Капитан Годен остановил кортеж. Французишка и Николь сразу же выбрались из коляски. Жан принялся разминать ноги, а горничная виконтессы хихикала над какою-то шуткой.

– Жан, – скомандовал я, – подай мне перо и бумагу.

Мосье Каню раскрыл несессер и достал походный письменный прибор. Он открыл чернильницу, передал мне гусиное перо, повернулся и наклонился, подставляя спину в качестве конторки.

В отдалении Николь переминалась с ноги на ногу и посылала моему камердинеру лучезарные взгляды. Видимо, подлый французишка исподлобья строил ей глазки. Я посильнее надавил на его спину и, продолжая писать, сказал по-французски:

– Ты поедешь в Дувр, передашь капитану «Brunhild», чтобы отправлялся в Ярмут.

Неожиданно для меня самого голос мой прозвучал с нарочитой громкостью. Глаза Николь потускнели, а подлый французишка из желания повеселить ее произнес скоморошьим голосом:

– Барин, сударь! Не проткните гусиным пером мою спину-с!

– Будешь хамить – уши оторву! – сказал я по-русски.

Закончив писать, я ткнул Жана кулаком в бок. «Конторка» выпрямился.

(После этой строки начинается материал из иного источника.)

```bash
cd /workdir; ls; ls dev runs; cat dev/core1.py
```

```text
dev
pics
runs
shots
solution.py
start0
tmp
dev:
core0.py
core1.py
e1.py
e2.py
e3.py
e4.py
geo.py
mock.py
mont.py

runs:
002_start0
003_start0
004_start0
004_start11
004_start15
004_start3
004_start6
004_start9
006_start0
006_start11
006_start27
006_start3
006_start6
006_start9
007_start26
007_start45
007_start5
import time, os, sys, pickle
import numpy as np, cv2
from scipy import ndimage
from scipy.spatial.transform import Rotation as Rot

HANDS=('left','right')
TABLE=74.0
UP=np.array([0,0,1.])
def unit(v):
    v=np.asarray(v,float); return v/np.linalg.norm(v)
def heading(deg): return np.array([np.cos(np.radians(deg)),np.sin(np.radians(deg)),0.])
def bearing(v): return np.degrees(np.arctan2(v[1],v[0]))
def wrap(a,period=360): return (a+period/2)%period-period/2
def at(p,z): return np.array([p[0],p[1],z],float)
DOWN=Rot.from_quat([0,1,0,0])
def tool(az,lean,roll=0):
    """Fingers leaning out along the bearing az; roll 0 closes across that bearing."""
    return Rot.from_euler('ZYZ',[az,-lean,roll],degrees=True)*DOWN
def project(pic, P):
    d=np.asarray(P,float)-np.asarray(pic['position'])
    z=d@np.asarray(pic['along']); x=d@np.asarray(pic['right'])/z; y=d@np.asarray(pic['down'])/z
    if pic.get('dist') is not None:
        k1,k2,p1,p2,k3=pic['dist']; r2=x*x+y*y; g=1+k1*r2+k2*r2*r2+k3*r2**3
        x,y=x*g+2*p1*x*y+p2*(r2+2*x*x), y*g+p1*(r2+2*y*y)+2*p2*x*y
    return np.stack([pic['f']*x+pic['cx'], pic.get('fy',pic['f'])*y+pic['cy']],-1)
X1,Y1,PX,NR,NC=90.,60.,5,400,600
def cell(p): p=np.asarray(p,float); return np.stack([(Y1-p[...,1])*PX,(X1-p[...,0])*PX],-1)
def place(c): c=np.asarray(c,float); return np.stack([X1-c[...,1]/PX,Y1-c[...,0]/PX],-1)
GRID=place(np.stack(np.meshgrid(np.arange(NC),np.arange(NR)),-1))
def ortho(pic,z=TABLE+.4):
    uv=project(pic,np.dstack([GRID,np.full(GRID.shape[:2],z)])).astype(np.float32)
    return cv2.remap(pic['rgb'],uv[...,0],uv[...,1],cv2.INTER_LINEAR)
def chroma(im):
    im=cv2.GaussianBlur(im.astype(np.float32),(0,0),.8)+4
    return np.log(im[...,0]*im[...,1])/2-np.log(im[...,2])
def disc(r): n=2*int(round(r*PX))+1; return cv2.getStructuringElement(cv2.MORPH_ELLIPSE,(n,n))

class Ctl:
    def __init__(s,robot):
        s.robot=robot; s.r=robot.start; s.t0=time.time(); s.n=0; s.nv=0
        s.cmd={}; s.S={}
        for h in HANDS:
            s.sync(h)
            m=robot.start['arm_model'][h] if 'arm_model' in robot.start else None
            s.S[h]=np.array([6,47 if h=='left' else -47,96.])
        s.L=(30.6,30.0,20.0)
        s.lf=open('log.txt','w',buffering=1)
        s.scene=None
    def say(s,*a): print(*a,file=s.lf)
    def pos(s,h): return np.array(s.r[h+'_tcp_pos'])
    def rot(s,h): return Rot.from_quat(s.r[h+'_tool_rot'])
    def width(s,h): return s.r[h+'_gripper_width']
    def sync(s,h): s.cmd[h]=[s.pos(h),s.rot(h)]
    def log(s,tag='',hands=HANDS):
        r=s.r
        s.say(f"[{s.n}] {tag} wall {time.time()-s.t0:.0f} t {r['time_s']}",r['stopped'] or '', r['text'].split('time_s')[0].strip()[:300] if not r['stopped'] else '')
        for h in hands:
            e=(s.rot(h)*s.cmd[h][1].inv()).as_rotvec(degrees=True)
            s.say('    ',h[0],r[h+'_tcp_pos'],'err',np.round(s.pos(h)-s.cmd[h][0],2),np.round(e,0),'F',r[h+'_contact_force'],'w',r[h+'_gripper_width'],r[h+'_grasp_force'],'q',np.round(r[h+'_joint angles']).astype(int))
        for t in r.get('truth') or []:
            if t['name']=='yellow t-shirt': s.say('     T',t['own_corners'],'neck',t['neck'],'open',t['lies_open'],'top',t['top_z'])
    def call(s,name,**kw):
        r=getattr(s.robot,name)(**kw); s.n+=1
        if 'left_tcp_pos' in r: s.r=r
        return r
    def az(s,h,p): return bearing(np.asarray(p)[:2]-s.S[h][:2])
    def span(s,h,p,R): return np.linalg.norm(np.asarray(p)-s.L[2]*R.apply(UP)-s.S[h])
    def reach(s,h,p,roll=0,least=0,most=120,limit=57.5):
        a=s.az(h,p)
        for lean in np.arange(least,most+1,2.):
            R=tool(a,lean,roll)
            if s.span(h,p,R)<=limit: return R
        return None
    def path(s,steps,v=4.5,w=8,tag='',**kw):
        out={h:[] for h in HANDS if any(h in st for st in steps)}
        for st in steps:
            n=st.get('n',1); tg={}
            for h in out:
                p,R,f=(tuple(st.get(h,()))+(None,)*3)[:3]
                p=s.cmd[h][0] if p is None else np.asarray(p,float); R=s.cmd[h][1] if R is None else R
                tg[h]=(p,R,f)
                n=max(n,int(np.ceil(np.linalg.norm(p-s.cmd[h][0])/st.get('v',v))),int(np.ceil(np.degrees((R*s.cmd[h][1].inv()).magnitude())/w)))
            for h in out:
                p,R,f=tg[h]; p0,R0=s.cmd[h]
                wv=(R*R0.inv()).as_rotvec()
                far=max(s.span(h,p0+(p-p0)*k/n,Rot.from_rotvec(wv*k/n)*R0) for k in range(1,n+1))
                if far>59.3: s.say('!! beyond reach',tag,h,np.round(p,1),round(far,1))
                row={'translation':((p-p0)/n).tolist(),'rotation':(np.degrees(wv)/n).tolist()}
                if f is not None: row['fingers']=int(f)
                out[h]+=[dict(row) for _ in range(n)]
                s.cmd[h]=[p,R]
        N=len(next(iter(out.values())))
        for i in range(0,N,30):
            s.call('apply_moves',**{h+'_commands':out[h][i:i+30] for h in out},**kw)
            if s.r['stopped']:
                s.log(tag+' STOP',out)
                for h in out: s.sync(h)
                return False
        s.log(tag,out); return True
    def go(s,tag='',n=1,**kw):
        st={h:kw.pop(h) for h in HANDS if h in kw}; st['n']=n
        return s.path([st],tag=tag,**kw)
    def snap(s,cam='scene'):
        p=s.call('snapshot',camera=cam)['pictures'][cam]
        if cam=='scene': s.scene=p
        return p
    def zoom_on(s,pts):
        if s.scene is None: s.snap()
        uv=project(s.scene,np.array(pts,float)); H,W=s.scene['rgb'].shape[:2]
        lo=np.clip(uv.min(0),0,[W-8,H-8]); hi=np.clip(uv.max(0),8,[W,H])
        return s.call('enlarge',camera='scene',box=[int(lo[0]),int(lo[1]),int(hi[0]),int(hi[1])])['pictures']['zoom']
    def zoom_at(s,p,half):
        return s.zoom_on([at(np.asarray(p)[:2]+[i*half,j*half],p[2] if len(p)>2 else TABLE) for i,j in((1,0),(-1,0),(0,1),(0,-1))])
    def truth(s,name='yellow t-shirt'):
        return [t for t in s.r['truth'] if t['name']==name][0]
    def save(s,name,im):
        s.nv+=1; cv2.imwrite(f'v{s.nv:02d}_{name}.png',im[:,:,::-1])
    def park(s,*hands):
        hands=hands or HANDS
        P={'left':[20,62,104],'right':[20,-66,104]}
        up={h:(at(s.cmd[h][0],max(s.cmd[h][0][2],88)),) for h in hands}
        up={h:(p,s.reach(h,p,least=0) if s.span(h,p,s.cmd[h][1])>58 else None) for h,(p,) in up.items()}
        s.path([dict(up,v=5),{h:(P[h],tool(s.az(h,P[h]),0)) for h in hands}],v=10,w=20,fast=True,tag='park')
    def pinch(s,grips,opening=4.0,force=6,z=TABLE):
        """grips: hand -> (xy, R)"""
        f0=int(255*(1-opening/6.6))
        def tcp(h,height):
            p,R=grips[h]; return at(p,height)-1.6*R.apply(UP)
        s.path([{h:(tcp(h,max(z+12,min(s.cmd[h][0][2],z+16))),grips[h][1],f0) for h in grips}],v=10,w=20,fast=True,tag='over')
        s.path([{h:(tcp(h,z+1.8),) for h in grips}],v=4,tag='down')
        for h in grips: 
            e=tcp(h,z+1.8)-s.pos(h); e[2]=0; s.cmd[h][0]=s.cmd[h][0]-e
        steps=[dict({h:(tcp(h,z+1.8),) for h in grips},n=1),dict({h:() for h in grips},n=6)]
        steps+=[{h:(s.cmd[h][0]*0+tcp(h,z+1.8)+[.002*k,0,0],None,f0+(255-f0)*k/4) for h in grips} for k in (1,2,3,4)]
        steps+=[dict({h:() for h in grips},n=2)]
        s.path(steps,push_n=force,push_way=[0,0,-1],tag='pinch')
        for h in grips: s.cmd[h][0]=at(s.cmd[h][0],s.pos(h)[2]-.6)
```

Николь взяла на руки кота, сделала несколько шагов и застыла возле кареты мадемуазель де Понсе, ожидая: пустят ли ее внутрь или велят сесть рядом с возницей. Потревоженный кот смотрел на меня ненавидящим взглядом.

– Давай-ка, Жан, отправляйся прямо сейчас, а мы поедем следом чуть погодя. И смотри мне, в Дартфорде не задерживайся! Прямиком в Дувр! Встретимся в Ярмуте.

Французишка вздохнул, бросил утешительный взгляд на Николь и полез в коляску.

– Трогайте, мистер, – сказал он кучеру. – Мы с вами едем в Дувр.

Возница щелкнул кнутом, экипаж покатился вперед. И вдруг раздался голос виконтессы:

– Постойте! Постойте!

Кучер натянул поводья, коляска остановилась. Жан привстал и обернулся, рассчитывая получить дополнительные указания. И я, и капитан Годен непроизвольно уставились на виконтессу. Элен, несколько смущенная всеобщим вниманием, приказала горничной:

– Николь, будь так добра, составь компанию мосье Каню! И Нуара с собою прихвати!

Девушка вернулась в коляску к Жану Каню. А кот посмотрел на меня презрительно. «Ну что, сударь, съели?!» – говорил его взгляд.